Lastweek I wrote about Passwords Evolved: Authentication Guidance for the Modern Era with the aim of helping those building services which require authentication to move into the modern era of how we think about protecting accounts. In that post, I talked about NIST's Digital Identity Guidelines which were recently released. Of particular interest to me was the section advising organisations to block subscribers from using passwords that have previously appeared in a data breach. Here's the full excerpt from the authentication & lifecycle management doc (CSP is "Credential Service Provider"):
NIST isn't mincing words here, in fact they're quite clearly saying that you shouldn't be allowing people to use a password that's been breached before, among other types of passwords they shouldn't be using. The reasons for this should be obvious but just in case you're not fully aware of the risks, have a read of my recent post on password reuse, credential stuffing and another billion records in Have I been pwned (HIBP). As I read NIST's guidance, I realised I was in a unique position to help do something about the problem they're trying to address due to the volume of data I've obtained in running HIBP. Others picked up on this too:
This blog post introduces a new service I call "Pwned Passwords", gives you guidance on how to use it and ultimately, provides you with 306 million passwords you can download for free and use to protect your own systems. If you're impatient you can go and play with it right now, otherwise let me explain what I've created.

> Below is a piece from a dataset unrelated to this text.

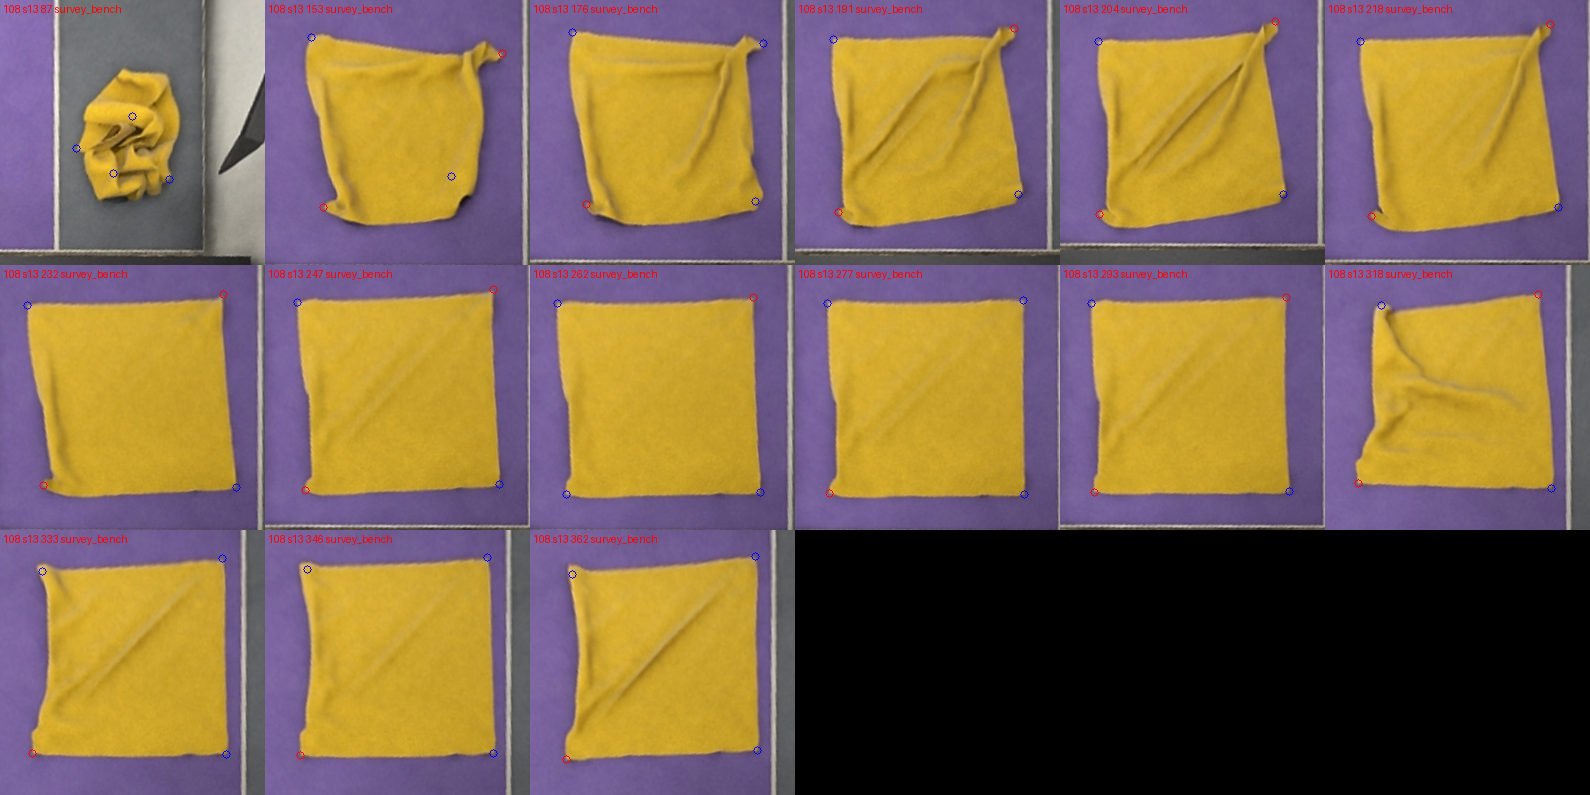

Before I go any further, I've always been pretty clear about not redistributing data from breaches and this doesn't change that one little bit. I'll get into the nuances of that shortly but I wanted to make it crystal clear up front: I'm providing this data in a way that will not disadvantage those who used the passwords I'm providing. As such, they're not in clear text and whilst I appreciate that will mean some use cases aren't feasible, protecting the individuals still using these passwords is the first priority.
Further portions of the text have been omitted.